I try to make a long int division in C, but I can't get the correct result. I'm curious about the reason why I got the crash and how can I get the correct result.

#include <stdio.h>
#include <stdint.h>

int main() {
    int64_t a = 0x8000000000000000;
    int64_t b = 0xffffffffffffffff;
    printf("a: %ld; b: %ld\n", a, b);
    int64_t c = a/b;
    printf("a/b: %ld\n", c);
    return 0;
}

Here is the result:

(base) ➜  ~ gcc test.c -O2
(base) ➜  ~ ./a.out
a: -9223372036854775808; b: -1
a/b = : -9223372036854775808
(base) ➜  ~ gcc test.c
(base) ➜  ~ ./a.out
a: -9223372036854775808; b: -1
[1]    39193 floating point exception (core dumped)  ./a.out

Result of the division

CodePudding user response：

First, try using the right format specifiers. Include inttypes.h and use printf(PRId64 "\n", x); to print int64_t x;. %ld is not portable. It might work and might not.

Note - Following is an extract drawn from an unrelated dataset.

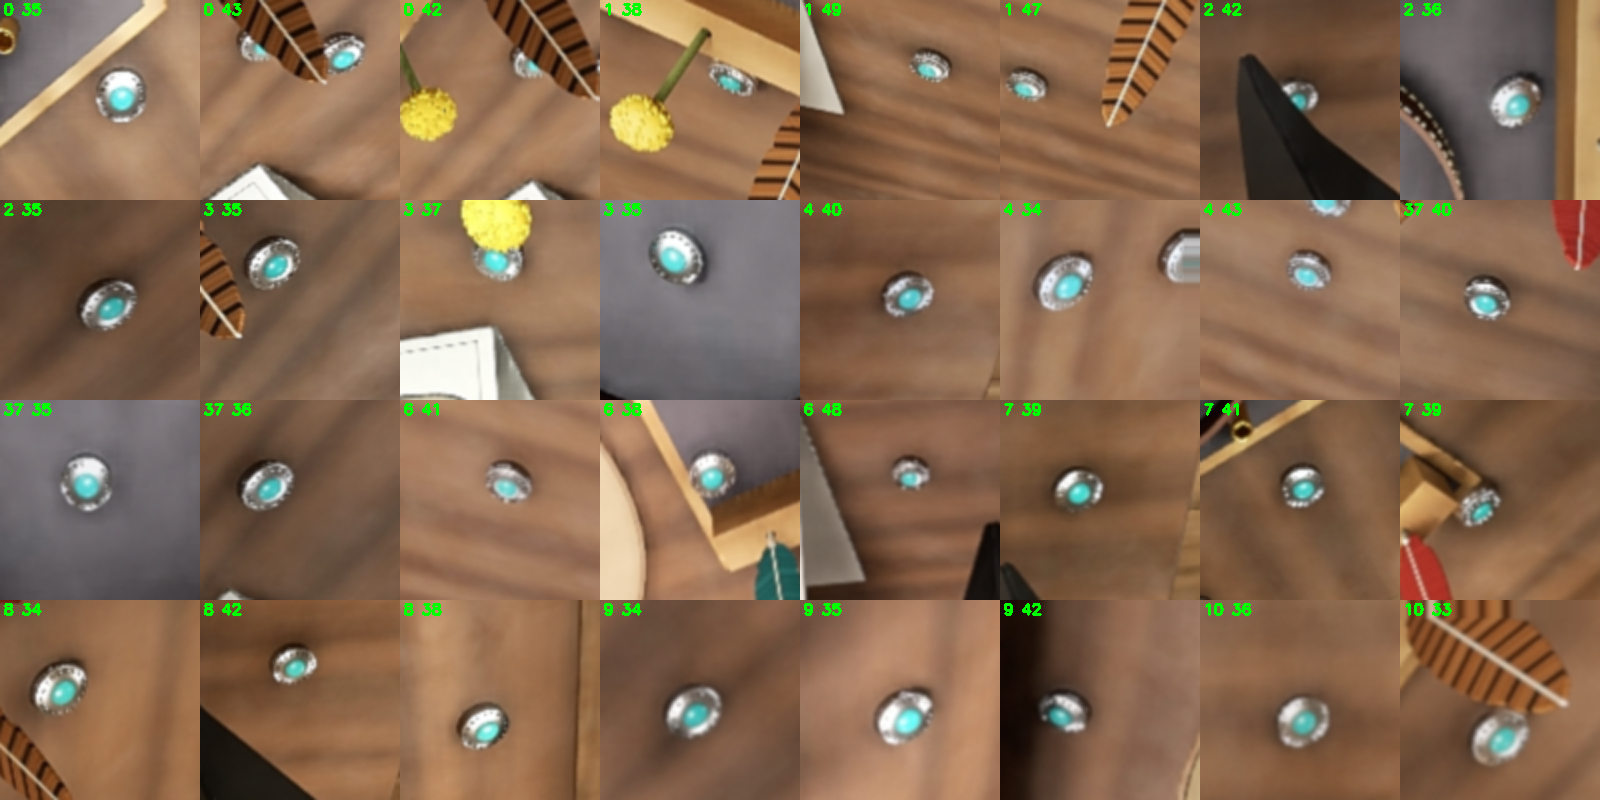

Then note that the answer of the division int64_t c = a/b; would be 2^63 if the integers weren't limited in size. But in fact there is no representation for that number using 64-bit 2's complement numbers. They range from -2^63 to 2^63 - 1. That's what's causing the exception. You've overflowed the arithmetic unit that's doing the division.

Open your textbook to study up on binary integer representation.

CodePudding user response：

As you already noticed, printing a and b:

int64_t a = 0x8000000000000000;
int64_t b = 0xffffffffffffffff;
printf("a:%" PRId64 ", b:%" PRId64 "\n", a, b);

Yields the following:

a:-9223372036854775808, b:-1

However, dividing 64-bit signed integer INT64_MIN by -1 on a 64-bit machine is an undefined behaviour.

A horrible artifact of two's complement arithmetic is the 'most negative number' problem. Take this code:

int8_t a = -127; //-127 to 127 OK
int8_t b = -1;
printf("a/b: %hhd\n", a/b);

This code will work for any value of a, except for -128 (INT8_MIN). That's because:

1000 0000 (-128)
0111 1111 (bit flip)
1000 0000 (add one, back at -128!!)

But actually if you look at the second last step:

0111 1111 (bit flip)

If you add one to that, we have already overflowed, because the first bit is reserved as a sign bit.